A further point of note is that the structure of certain clauses in the Directive, for example setting out the definition of terrorism, have been subject to alteration in comparison with the Framework Decision. It is not clear, however, that anything turns on these syntax changes. Indeed, it seems unlikely that Member States which have already spent legislative time on the implementation of the Framework Decision would now look to revise their national measures merely to update the language of the definition (if, indeed, nothing does turn on the differences).

Certain substantive discrepancies do exist between the Framework Decision and the draft Directive. One example is Article 1(2) of the Framework Decision. The Article provides that the Framework Decision does ‘not have the effect of altering the obligation to respect fundamental rights and fundamental legal principles as enshrined in Article 6 of the Treaty on European Union’. In terms of the application of the law this clause was always redundant – legislation cannot alter a Treaty rule. However, it is easy to read the omission of the clause from the draft Directive as a shift in emphasis – and the failure to address the admission in the proposal document makes this criticism easier to make.

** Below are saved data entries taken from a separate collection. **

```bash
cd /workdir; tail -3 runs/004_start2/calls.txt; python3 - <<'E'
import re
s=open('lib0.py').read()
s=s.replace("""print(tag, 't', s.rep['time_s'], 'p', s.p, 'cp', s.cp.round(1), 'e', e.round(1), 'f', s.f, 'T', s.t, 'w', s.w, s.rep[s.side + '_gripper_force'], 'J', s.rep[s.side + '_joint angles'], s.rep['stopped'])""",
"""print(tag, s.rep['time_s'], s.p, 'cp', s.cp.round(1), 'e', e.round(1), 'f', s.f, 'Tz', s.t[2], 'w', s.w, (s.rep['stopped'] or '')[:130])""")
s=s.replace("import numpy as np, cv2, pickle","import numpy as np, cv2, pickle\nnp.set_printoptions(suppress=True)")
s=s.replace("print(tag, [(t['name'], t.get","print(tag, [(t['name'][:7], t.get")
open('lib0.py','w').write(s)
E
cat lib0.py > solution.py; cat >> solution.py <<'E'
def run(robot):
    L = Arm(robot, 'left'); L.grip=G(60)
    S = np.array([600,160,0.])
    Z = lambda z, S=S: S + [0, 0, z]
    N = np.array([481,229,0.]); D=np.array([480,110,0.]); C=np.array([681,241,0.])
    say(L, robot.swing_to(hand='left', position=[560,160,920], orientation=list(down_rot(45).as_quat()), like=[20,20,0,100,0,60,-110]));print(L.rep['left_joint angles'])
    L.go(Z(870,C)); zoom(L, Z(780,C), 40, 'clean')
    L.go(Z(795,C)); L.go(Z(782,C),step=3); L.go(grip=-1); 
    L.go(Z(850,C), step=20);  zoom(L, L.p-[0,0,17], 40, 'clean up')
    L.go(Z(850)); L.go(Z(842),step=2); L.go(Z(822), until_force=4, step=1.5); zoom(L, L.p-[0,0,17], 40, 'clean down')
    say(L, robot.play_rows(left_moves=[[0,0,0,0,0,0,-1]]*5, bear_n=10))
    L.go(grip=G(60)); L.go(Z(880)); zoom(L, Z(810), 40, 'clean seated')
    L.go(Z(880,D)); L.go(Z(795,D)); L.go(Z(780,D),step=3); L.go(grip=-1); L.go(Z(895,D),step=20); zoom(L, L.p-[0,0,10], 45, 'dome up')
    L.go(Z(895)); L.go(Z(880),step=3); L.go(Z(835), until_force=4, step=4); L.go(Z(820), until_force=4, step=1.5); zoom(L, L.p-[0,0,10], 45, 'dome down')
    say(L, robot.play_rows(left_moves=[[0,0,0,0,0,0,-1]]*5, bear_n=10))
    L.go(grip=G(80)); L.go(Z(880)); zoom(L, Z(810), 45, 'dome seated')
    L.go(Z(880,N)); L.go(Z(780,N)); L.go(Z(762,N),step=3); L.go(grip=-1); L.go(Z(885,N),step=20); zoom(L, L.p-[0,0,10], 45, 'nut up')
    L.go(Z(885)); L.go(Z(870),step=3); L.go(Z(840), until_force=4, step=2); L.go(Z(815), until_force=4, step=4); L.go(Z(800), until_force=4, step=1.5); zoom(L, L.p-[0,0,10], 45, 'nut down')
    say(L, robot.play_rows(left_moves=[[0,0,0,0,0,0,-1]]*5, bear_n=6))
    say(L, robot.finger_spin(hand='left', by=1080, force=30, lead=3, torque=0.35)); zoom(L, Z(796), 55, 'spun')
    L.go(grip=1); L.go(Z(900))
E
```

Taken as a whole, the Directive continues the ongoing restriction of various mobilities – of finance, information, and people – in the name of counter-terrorism. This restriction has been the hallmark of international efforts since 11 September 2001. There is an inevitable risk for critiques of such action: on the one hand it appears to be restrictive of civil liberties across Europe and on the other hand its operational usefulness is unclear. Can such a law be both draconian and ineffective? Undoubtedly. As with any EU measure the proof will be in the transposition and implementation.